Mr. Robot, by contrast, has a couple of stand-alone scenes this week, both of them all about reminding people of hard truths. “We both know I’m crazy,” he tells Romero, proceeding to pull out a gun and threaten him. That’s a truth of which Romero was well aware, as was his realization that his commitment to Mr. Robot is binding. You can’t promise to see something through and then walk away without consequences. Robot is forcing him to see this through to the end. At least Darlene caught a break, as the Dark Army finally set a meeting. It may have cost her a boyfriend, but she’s not going to have to worry about disappointing Mr. Robot—for now, anyway.
[Which, sidebar: this week was definitely more evidence for the “Mr. Robot isn’t real” team, as it seems likely these scenes were both actually taking place with Elliot, his Mr. Robot persona simply running the show when need be. I still waver a bit about how much is real, but Mr. Robot’s appearance on the stairwell last week suggested strongly he’s a figment of Elliot’s mind.]
Which brings us to the question of how much truth Elliot is actually in possession of, and whether he sees quite as well as he assumes. Much like Wellick, Elliot thinks he sees things as they are. But Elliot also has exploits, and in this case, he refuses to see the most obvious weakness of all: He’s grieving. As we see in the initial flashback, Elliot felt a real connection to Shayla right from the beginning. And, more importantly, he blames himself for her death. “You might be worth a psychopath,” she told him. But nothing was equal to the worth of Shayla. You don’t want to live with the blame of hurting those who meant the most to you—to co-opt Angela’s most honest line, it’s a shitty feeling. And until Elliot acknowledges that grief, it will tear away at his life. It will tear away at those around him. He’ll tear into the social fabric, like he does with his therapist, and unless he sees it for what it is, it will get worse. Given the already ambiguous state of Elliot Alderson’s mind, I’m not sure anyone can handle that.
Stray Observations:
- I hope none of you had any positive attachments to that FKA Twigs song, because after Mr. Robot made it the soundtrack to Wellick’s grossest act, it’s gonna be tough to enjoy in the same way. Speaking of which, what a masterful use of sound—cutting the music entirely and pulling to an overhead shot the instant Tyrell pulls away from Sharon’s lifeless body, rendering the intimacy null and void.

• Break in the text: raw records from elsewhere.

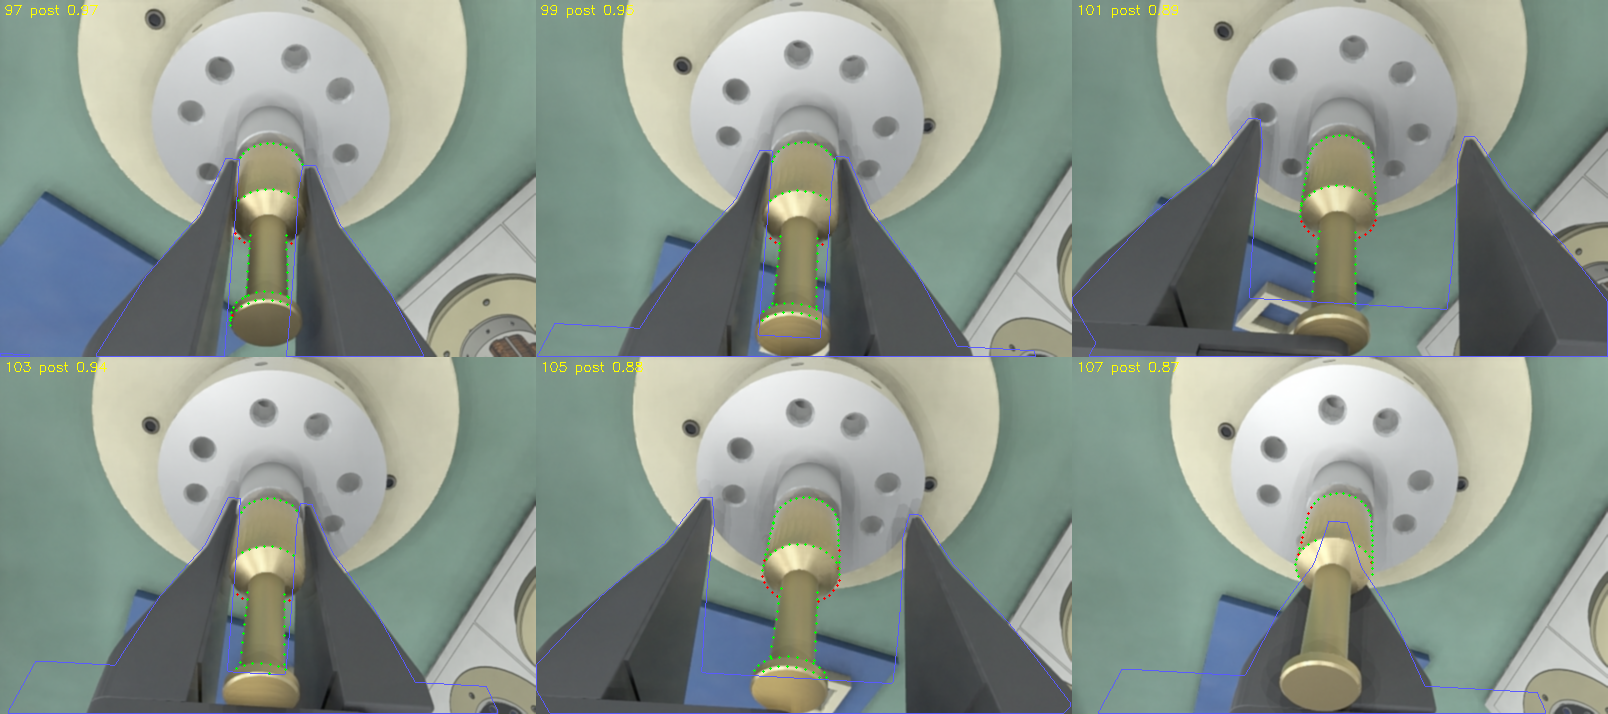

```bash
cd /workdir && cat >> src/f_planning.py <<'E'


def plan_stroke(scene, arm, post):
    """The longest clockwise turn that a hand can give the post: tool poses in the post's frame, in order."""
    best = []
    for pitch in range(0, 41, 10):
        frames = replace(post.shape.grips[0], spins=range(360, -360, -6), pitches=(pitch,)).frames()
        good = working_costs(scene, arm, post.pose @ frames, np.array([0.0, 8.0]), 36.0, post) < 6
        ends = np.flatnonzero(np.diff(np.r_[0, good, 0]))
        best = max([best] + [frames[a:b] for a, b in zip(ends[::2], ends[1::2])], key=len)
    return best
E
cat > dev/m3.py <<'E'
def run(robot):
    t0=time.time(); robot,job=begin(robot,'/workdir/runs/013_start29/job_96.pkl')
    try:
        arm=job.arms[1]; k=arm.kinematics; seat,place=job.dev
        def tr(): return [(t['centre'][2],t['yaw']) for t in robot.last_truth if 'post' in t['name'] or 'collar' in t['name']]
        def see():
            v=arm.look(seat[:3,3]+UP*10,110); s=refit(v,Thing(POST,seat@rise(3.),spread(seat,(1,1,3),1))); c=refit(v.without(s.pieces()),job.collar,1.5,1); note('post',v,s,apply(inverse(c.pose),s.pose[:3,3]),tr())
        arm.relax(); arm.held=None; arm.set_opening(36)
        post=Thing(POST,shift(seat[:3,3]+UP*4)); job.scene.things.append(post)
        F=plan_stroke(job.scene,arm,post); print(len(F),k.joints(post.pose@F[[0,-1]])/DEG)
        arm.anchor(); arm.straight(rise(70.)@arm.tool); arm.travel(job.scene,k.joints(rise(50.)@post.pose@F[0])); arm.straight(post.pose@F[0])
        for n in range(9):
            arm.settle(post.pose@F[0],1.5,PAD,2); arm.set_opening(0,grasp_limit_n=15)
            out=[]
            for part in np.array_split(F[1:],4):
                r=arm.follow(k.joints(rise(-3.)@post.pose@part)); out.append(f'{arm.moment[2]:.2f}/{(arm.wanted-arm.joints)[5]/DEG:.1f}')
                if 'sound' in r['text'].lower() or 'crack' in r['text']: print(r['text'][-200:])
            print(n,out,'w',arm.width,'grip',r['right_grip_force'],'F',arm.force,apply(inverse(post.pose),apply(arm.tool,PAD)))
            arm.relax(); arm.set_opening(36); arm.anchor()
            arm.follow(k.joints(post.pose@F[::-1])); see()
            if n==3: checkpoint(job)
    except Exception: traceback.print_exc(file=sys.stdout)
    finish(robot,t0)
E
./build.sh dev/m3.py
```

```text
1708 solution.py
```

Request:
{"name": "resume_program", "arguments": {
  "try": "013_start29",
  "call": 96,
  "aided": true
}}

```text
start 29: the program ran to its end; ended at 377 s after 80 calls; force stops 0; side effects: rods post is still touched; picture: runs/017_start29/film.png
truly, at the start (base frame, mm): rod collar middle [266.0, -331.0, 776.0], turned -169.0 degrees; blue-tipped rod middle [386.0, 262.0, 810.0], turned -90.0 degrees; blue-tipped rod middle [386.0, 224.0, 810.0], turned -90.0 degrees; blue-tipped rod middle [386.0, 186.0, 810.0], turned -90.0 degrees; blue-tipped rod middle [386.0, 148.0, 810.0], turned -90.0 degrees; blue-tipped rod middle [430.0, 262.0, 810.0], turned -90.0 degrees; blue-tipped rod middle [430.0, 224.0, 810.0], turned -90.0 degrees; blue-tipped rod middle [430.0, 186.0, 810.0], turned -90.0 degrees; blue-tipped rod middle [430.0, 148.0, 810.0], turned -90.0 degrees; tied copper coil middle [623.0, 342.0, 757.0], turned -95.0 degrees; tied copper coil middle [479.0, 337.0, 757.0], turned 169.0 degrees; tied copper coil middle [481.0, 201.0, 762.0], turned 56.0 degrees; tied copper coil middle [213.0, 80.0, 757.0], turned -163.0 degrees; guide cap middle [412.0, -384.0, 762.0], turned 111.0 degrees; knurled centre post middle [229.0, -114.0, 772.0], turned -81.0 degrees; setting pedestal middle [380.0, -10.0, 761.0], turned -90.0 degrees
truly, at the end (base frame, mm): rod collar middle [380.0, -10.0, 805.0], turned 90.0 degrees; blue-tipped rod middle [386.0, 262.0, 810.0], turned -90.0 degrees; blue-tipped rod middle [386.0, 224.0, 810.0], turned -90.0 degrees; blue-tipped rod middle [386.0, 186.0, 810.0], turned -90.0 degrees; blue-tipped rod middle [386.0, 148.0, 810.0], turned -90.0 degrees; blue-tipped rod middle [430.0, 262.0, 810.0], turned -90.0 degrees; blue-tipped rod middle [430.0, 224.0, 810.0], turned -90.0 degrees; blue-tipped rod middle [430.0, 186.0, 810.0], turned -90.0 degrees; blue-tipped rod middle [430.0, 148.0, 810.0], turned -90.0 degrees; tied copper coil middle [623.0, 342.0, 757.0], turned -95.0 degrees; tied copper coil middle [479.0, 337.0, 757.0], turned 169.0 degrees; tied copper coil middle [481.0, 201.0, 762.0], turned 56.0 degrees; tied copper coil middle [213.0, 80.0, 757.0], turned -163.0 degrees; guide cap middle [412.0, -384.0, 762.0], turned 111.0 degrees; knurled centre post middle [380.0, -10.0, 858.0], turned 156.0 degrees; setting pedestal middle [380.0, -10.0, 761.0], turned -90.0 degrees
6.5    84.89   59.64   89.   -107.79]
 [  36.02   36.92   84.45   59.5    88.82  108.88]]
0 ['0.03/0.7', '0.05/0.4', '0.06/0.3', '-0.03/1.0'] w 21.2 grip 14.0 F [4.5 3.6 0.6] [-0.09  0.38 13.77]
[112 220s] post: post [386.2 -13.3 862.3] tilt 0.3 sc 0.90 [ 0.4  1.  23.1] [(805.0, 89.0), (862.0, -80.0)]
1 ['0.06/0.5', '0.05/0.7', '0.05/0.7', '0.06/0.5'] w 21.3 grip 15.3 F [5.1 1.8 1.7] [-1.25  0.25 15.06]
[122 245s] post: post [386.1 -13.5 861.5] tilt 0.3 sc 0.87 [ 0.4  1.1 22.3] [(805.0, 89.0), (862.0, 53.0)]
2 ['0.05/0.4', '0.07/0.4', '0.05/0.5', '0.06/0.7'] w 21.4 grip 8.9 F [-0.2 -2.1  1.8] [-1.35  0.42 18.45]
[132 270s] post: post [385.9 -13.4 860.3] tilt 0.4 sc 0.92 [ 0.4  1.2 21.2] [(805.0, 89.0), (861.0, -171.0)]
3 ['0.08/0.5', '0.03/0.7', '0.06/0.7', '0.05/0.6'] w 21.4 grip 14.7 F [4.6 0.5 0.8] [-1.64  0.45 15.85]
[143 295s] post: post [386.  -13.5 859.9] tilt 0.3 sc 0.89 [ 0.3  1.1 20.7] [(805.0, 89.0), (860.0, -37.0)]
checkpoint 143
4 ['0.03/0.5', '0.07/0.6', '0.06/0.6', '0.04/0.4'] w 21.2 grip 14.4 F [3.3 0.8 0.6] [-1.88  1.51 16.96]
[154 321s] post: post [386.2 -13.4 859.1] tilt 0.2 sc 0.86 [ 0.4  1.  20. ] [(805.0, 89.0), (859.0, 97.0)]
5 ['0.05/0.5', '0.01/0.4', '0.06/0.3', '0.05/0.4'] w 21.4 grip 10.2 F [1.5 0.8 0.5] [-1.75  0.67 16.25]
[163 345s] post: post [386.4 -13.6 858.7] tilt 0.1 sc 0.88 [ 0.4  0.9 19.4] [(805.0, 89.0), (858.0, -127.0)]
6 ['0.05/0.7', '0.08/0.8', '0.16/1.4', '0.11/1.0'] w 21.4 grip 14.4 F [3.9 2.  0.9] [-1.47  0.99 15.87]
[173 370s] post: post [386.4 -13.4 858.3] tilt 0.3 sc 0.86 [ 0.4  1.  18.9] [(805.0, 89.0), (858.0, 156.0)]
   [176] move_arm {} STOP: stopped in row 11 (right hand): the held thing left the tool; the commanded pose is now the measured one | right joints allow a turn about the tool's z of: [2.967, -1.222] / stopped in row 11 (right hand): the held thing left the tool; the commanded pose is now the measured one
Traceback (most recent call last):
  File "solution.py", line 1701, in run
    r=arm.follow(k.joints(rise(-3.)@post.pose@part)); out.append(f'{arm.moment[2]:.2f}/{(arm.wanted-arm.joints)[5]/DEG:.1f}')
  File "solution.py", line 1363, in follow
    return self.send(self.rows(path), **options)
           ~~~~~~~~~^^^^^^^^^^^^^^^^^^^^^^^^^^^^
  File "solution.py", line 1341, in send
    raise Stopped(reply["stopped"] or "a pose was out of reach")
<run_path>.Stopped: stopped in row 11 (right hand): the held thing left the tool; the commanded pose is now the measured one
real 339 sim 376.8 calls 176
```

- I quite liked the scene with Trenton this week. It gives her some good and human shading, knowing that she sees everyone else’s motives as less noble than her own. It’s honest, and egocentric. It makes me quite like her.
- Was Mr. Robot’s gun ploy with Romero an homage to Christian Slater’s character from Heathers? His line about “You should’ve seen the look on your face!” felt like a direct reference to J.D., no?
- Honestly, if someone spoke to me the way Elliot spoke to Krista in that last scene, I would 100 percent call the police. He came across like a psychopath. Love you, Elliot! (Seriously, Rami Malek was obviously fated centuries ago to be born to play this role.)
- Watching Elliot burn his files and name it that Cure album (thanks, MAYORDADA, for pointing that out in the comments), saying it’s the last thing he has of hers, was another nice humanist touch. Elliot may not be dealing with his grief, but he’s definitely hitting the same beats we all go through in loss, albeit in different ways.
- Does anyone know where I can buy Romero’s new product? Asking for a friend.